Incest means intercourse between family members considered legally too close to marry. Child abuse, as defined by the World Health Organisation, is any intended or unintended act or omission which adversely affects a child’s health, growth or psychosocial development, whether or not regarded as abusive by the child or adult. The most commonly used definition of child sexual abuse is the involvement of dependent, immature children or adolescents in sexual activities they do not fully comprehend, to which they are unable to give valid consent and which violate the social taboos of family roles. Child sexual abuse is regarded as existing in one of four forms. First, exposure such as being allowed to view sexual acts, seeing pornography or witnessing exhibitionism; second, molestation or fondling of the child’s or adult’s genitals; third, sexual intercourse – an ongoing activity which involves the child’s mouth, vagina or anus; and finally, sexual intercourse in which the child is obviously assaulted – rape.

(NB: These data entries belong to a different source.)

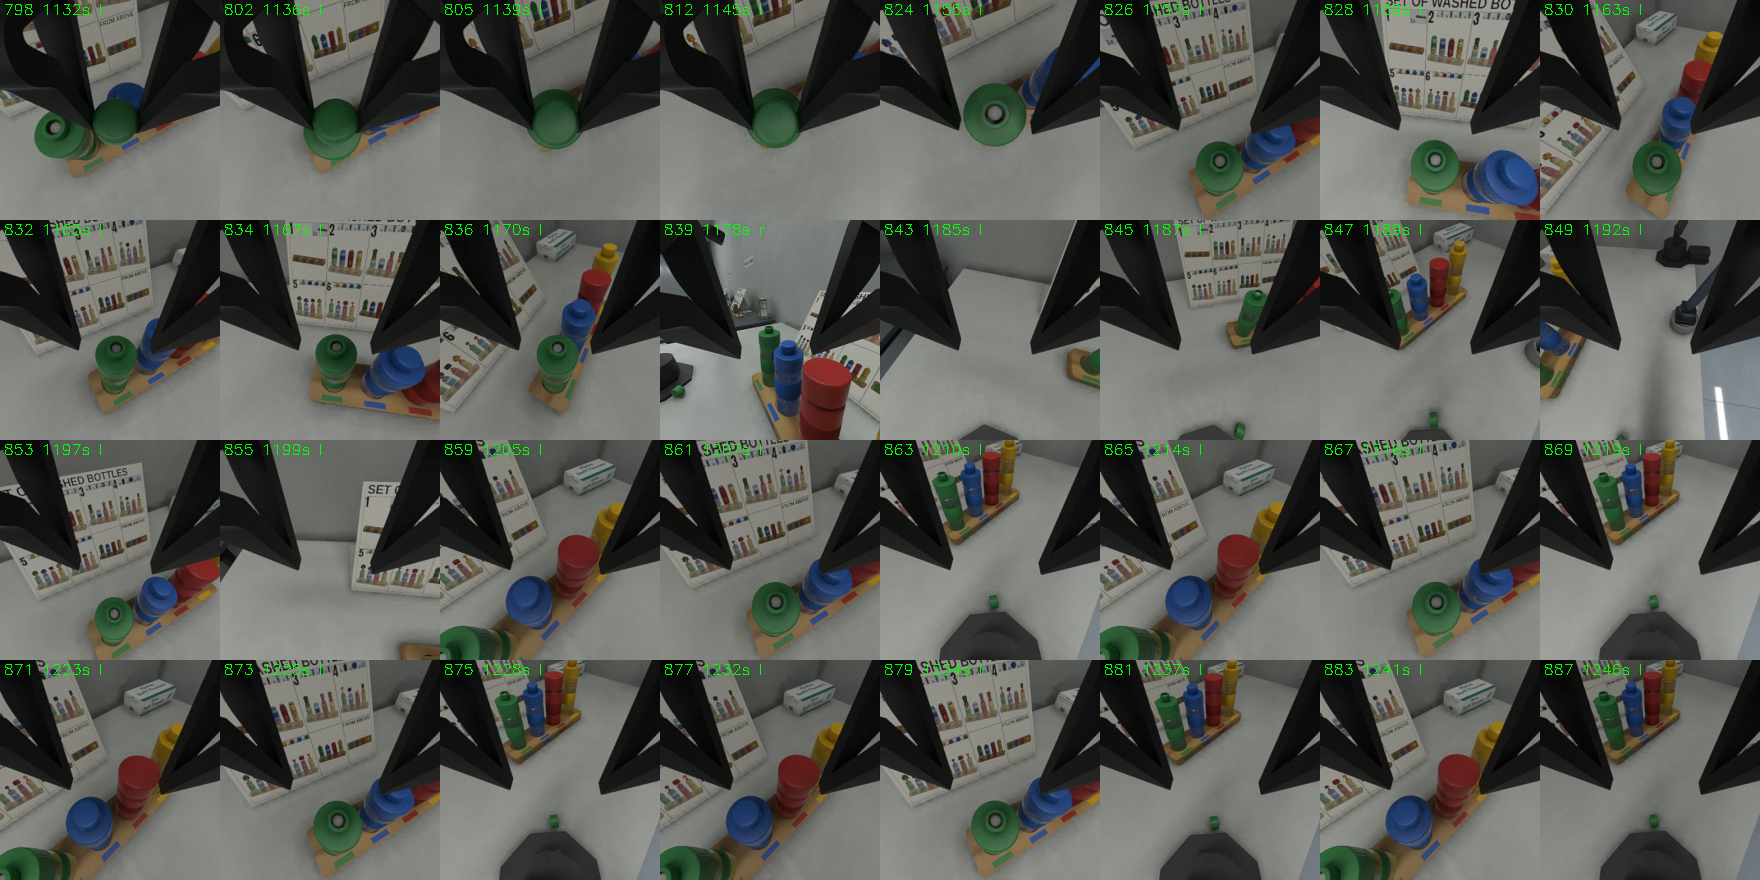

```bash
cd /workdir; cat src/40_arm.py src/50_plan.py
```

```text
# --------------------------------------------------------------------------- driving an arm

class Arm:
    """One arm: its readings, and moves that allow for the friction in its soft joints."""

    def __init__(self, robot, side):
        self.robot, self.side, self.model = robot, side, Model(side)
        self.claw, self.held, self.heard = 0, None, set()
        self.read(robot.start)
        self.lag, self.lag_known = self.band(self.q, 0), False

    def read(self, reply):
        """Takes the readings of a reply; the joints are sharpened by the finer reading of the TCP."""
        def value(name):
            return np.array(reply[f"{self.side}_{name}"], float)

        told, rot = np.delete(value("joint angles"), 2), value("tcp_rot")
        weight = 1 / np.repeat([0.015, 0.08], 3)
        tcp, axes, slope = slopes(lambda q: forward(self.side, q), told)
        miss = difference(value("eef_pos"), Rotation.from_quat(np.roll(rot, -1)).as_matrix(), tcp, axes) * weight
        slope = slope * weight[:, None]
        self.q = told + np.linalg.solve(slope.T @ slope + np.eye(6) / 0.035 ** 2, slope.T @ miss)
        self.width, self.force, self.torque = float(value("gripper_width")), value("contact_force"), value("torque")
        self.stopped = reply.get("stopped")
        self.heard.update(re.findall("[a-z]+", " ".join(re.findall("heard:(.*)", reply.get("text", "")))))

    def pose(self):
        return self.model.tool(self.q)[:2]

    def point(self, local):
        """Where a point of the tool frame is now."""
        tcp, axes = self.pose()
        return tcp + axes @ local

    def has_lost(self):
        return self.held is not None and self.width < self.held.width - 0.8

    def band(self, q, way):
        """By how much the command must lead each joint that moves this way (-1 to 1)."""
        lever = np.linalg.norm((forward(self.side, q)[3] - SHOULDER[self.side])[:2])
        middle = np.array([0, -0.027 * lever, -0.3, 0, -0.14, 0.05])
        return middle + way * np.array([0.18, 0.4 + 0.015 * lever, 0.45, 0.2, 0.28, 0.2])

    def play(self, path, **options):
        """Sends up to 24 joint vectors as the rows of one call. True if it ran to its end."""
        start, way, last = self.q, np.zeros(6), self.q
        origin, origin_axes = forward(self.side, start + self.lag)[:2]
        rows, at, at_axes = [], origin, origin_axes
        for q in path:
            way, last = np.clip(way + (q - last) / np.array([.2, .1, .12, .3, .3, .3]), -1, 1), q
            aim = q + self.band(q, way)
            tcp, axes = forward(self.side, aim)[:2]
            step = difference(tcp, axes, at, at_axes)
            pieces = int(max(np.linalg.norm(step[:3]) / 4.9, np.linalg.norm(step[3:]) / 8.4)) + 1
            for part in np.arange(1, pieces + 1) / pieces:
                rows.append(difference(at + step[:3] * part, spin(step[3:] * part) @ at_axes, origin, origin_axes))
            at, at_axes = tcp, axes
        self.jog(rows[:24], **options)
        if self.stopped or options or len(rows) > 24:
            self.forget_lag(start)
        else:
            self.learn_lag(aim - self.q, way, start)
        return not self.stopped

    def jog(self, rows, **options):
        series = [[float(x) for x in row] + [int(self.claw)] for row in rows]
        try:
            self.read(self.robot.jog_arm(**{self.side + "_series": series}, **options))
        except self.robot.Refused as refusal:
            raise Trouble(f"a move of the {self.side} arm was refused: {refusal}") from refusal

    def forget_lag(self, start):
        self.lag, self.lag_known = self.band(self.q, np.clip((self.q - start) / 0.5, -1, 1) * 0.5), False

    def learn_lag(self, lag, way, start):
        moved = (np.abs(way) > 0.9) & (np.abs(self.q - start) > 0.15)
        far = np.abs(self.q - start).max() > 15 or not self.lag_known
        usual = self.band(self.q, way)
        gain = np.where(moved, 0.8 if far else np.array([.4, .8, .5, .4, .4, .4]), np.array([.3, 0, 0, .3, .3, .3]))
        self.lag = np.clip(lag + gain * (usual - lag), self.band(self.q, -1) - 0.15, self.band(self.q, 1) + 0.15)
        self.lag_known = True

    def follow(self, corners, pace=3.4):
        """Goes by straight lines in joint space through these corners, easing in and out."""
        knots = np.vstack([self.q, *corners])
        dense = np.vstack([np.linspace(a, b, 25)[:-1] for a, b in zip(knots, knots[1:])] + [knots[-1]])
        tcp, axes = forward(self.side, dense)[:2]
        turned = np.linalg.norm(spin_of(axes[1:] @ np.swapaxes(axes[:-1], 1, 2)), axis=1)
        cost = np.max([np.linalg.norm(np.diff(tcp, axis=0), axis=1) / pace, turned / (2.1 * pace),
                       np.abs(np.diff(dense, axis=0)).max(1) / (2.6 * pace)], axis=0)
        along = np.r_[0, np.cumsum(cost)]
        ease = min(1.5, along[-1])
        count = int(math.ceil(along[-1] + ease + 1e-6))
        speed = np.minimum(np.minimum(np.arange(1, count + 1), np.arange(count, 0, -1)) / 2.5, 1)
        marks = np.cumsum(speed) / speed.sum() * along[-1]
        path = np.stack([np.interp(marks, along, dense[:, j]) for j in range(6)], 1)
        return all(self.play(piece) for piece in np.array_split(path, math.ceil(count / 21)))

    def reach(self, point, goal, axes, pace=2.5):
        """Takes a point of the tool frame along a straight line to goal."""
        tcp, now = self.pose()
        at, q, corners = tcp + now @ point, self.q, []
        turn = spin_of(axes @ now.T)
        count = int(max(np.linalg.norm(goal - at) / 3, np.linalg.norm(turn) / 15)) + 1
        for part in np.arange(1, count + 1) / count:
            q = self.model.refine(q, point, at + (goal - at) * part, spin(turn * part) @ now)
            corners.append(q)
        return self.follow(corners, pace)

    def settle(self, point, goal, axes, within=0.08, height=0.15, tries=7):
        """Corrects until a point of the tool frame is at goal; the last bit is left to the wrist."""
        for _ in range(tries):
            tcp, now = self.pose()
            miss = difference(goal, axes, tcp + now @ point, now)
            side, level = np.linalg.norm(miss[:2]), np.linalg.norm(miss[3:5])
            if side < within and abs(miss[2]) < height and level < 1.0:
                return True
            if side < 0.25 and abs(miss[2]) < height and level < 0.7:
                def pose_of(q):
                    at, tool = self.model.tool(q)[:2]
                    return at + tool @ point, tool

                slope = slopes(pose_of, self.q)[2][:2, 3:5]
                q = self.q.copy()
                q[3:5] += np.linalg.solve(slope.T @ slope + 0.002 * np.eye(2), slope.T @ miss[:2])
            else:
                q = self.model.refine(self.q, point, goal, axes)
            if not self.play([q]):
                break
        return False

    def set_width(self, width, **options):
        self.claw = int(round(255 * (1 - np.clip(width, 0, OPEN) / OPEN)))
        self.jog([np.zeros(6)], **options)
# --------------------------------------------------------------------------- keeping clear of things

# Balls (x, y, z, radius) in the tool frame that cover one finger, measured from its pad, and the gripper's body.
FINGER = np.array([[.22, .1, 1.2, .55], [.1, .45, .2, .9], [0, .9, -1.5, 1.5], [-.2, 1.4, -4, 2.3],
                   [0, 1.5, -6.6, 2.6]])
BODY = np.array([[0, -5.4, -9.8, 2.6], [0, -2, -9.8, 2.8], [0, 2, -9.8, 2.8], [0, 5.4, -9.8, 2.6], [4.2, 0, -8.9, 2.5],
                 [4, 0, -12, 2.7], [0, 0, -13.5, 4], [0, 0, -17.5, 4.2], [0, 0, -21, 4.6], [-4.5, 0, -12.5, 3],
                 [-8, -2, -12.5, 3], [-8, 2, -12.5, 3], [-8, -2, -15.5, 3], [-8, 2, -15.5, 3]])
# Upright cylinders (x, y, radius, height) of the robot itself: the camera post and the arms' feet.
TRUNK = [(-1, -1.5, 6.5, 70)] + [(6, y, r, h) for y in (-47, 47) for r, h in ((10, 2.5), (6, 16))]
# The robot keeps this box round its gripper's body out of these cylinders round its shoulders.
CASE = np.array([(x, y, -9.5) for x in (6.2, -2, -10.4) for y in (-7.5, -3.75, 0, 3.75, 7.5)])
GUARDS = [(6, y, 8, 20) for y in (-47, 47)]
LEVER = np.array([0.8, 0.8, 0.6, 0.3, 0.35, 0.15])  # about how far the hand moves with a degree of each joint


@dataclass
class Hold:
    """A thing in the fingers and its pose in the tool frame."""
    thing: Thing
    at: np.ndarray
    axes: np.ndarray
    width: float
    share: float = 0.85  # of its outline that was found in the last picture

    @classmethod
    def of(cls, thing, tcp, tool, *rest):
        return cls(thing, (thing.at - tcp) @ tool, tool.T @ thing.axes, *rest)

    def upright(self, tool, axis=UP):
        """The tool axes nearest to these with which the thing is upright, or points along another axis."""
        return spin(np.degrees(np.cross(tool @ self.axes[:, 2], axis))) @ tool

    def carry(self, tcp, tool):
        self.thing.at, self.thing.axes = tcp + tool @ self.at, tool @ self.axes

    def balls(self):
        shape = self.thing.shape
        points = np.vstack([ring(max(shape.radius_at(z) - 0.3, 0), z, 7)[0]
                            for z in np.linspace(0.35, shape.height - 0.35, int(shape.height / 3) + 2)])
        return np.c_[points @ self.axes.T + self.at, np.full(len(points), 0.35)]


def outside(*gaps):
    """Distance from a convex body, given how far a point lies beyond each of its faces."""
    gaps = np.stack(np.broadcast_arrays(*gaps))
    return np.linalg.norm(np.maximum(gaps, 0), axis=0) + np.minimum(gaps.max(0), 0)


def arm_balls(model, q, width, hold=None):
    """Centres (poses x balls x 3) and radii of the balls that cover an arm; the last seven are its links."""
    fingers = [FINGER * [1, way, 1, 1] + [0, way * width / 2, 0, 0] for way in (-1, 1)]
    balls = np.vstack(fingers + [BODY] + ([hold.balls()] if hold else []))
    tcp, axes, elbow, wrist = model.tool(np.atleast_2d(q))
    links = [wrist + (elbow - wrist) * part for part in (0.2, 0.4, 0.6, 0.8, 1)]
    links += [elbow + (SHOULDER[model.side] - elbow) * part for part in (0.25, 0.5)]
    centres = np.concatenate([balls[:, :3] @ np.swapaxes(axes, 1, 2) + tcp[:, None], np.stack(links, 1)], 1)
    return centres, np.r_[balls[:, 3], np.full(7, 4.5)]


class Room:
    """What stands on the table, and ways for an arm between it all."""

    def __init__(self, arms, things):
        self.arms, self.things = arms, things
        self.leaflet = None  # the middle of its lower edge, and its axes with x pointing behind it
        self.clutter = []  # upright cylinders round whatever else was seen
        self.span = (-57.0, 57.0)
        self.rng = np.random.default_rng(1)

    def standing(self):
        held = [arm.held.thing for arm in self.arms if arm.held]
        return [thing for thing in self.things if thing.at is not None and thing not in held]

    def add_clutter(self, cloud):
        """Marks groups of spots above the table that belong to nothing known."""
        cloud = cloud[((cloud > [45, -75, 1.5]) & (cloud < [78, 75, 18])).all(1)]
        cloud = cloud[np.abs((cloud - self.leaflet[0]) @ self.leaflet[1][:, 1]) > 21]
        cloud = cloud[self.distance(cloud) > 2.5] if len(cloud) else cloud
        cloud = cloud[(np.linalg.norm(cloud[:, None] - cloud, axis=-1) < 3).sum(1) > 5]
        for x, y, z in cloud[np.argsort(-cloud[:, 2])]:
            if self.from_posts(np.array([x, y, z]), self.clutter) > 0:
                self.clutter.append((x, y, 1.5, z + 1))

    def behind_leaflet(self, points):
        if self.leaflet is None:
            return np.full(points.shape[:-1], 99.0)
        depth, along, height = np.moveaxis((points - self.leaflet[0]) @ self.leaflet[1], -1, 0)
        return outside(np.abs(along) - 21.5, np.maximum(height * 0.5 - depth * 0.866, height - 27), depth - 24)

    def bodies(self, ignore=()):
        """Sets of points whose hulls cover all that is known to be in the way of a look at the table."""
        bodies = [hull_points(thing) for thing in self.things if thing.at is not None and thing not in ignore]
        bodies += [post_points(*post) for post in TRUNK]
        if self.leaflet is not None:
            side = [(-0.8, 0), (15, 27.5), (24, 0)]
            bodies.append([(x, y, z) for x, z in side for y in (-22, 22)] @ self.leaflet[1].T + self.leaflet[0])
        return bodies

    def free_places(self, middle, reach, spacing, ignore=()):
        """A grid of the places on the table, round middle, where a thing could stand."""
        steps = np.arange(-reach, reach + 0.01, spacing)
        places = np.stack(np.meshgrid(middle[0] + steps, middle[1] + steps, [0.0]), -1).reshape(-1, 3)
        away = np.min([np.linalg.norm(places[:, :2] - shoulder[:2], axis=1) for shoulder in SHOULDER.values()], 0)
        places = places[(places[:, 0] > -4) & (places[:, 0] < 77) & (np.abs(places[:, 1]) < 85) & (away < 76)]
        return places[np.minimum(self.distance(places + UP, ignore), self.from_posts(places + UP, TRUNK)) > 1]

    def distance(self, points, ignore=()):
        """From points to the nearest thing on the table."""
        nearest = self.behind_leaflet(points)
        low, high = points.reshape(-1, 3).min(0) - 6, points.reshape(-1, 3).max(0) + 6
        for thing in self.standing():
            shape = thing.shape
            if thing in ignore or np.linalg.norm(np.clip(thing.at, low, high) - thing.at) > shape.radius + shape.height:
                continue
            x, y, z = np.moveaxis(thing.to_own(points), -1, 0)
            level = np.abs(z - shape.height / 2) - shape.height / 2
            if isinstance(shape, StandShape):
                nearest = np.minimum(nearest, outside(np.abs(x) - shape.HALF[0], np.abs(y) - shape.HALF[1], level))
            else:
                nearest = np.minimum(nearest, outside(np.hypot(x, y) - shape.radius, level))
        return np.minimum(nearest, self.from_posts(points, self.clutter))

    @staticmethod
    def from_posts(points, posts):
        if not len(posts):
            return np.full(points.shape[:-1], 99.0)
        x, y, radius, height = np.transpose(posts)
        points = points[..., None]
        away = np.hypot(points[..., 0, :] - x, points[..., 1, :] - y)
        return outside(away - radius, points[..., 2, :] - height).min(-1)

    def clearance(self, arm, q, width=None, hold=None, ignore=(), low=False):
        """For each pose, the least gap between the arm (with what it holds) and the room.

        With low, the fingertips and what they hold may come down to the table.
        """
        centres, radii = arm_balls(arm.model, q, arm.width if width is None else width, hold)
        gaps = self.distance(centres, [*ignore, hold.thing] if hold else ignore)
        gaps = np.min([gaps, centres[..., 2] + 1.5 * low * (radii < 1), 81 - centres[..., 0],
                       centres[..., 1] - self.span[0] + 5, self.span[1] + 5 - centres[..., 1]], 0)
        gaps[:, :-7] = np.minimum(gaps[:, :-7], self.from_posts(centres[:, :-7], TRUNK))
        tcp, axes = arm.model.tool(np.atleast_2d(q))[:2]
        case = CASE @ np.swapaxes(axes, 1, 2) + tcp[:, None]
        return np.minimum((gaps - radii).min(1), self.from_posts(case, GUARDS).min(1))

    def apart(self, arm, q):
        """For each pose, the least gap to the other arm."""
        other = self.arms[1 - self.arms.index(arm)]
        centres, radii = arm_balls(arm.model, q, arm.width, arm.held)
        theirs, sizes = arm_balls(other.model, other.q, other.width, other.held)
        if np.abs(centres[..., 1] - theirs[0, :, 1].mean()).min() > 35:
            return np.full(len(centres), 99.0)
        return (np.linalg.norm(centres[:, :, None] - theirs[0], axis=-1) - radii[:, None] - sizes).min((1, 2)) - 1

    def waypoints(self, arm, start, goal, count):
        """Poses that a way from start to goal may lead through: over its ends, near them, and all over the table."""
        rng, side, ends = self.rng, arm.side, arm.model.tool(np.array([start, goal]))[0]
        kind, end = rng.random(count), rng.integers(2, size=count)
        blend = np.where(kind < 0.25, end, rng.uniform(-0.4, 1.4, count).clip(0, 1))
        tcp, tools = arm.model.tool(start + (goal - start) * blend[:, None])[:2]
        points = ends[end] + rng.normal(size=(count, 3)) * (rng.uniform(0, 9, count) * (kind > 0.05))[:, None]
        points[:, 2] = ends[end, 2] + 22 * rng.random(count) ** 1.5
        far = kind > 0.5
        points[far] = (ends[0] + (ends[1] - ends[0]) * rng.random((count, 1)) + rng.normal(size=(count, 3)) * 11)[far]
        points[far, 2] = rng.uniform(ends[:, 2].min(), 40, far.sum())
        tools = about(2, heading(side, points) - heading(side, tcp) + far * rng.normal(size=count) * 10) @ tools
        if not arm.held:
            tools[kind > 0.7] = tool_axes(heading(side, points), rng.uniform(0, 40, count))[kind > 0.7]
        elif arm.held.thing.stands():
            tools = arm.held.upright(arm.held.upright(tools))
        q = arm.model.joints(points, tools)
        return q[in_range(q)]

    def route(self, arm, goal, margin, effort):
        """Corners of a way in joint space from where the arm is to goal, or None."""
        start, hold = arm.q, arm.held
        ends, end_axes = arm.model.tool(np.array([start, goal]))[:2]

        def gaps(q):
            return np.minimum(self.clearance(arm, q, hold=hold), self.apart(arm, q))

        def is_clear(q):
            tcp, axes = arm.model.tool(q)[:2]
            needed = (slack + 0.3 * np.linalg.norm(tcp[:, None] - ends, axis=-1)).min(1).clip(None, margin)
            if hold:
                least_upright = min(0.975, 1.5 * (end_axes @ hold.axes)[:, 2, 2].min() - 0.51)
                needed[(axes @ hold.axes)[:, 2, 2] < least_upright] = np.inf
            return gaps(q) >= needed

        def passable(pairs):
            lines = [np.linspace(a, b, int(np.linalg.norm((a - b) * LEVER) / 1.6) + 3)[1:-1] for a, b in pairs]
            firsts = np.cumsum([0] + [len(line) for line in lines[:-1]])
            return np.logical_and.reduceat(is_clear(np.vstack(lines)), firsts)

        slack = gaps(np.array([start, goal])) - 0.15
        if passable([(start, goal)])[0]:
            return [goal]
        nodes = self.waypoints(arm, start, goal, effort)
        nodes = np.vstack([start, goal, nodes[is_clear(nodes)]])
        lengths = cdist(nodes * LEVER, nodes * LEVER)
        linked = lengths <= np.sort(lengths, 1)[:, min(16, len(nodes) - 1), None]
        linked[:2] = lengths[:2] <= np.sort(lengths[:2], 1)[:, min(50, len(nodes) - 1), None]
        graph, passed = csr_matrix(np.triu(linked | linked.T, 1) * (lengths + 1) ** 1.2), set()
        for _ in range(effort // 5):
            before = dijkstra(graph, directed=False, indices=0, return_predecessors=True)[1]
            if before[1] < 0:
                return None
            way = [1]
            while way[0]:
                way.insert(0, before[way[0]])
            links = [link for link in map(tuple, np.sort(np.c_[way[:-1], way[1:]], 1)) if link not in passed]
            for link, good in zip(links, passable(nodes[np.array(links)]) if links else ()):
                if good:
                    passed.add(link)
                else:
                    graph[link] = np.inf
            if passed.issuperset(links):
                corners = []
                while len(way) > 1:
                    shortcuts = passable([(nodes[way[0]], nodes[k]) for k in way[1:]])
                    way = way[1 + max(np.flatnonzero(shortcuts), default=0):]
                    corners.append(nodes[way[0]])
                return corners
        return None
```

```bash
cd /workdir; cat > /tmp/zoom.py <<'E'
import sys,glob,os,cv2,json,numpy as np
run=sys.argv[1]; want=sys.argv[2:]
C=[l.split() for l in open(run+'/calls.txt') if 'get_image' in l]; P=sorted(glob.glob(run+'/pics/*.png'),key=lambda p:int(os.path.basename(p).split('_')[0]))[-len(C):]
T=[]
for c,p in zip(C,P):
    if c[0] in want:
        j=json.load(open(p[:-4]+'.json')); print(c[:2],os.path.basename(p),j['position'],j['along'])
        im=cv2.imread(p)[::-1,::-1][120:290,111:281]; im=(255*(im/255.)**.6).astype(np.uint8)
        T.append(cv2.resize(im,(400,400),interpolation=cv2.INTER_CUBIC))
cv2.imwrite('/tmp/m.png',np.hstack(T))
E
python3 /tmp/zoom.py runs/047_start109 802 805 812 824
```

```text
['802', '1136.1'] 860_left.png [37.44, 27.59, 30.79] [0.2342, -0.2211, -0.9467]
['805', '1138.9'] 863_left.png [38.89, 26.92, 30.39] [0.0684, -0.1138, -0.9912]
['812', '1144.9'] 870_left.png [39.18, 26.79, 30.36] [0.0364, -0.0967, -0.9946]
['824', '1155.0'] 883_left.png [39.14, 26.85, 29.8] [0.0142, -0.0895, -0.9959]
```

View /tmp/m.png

Incest, child abuse and child sexual abuse all cause social outrage and can all lead to court proceedings and imprisonment. In consequence they are often difficult to detect and can be hard to prove; the cases which do come to light are thought to be a minority and all three offences are said to be more widespread than popularly believed. Estimates of child sexual abuse in some parts of the world range up to i child in 3. In all child sexual abuse surveys women are twice or more as likely to say they have been sexually abused in childhood than are men and the same holds true of incest surveys where in one, for example, 5 per cent of women but only 2 per cent of men reported this experience. Child abuse, especially in the forms of neglect, non-accidental injury and emotional deprivation, is even more widespread and is most likely to occur in families in which the couple are young and immature; in which pregnancies are unplanned; or in which the mother is young and unsupported. In Western countries the perpetrators of both child abuse and child sexual abuse are parents or step-parents in 70 to 90 per cent of cases.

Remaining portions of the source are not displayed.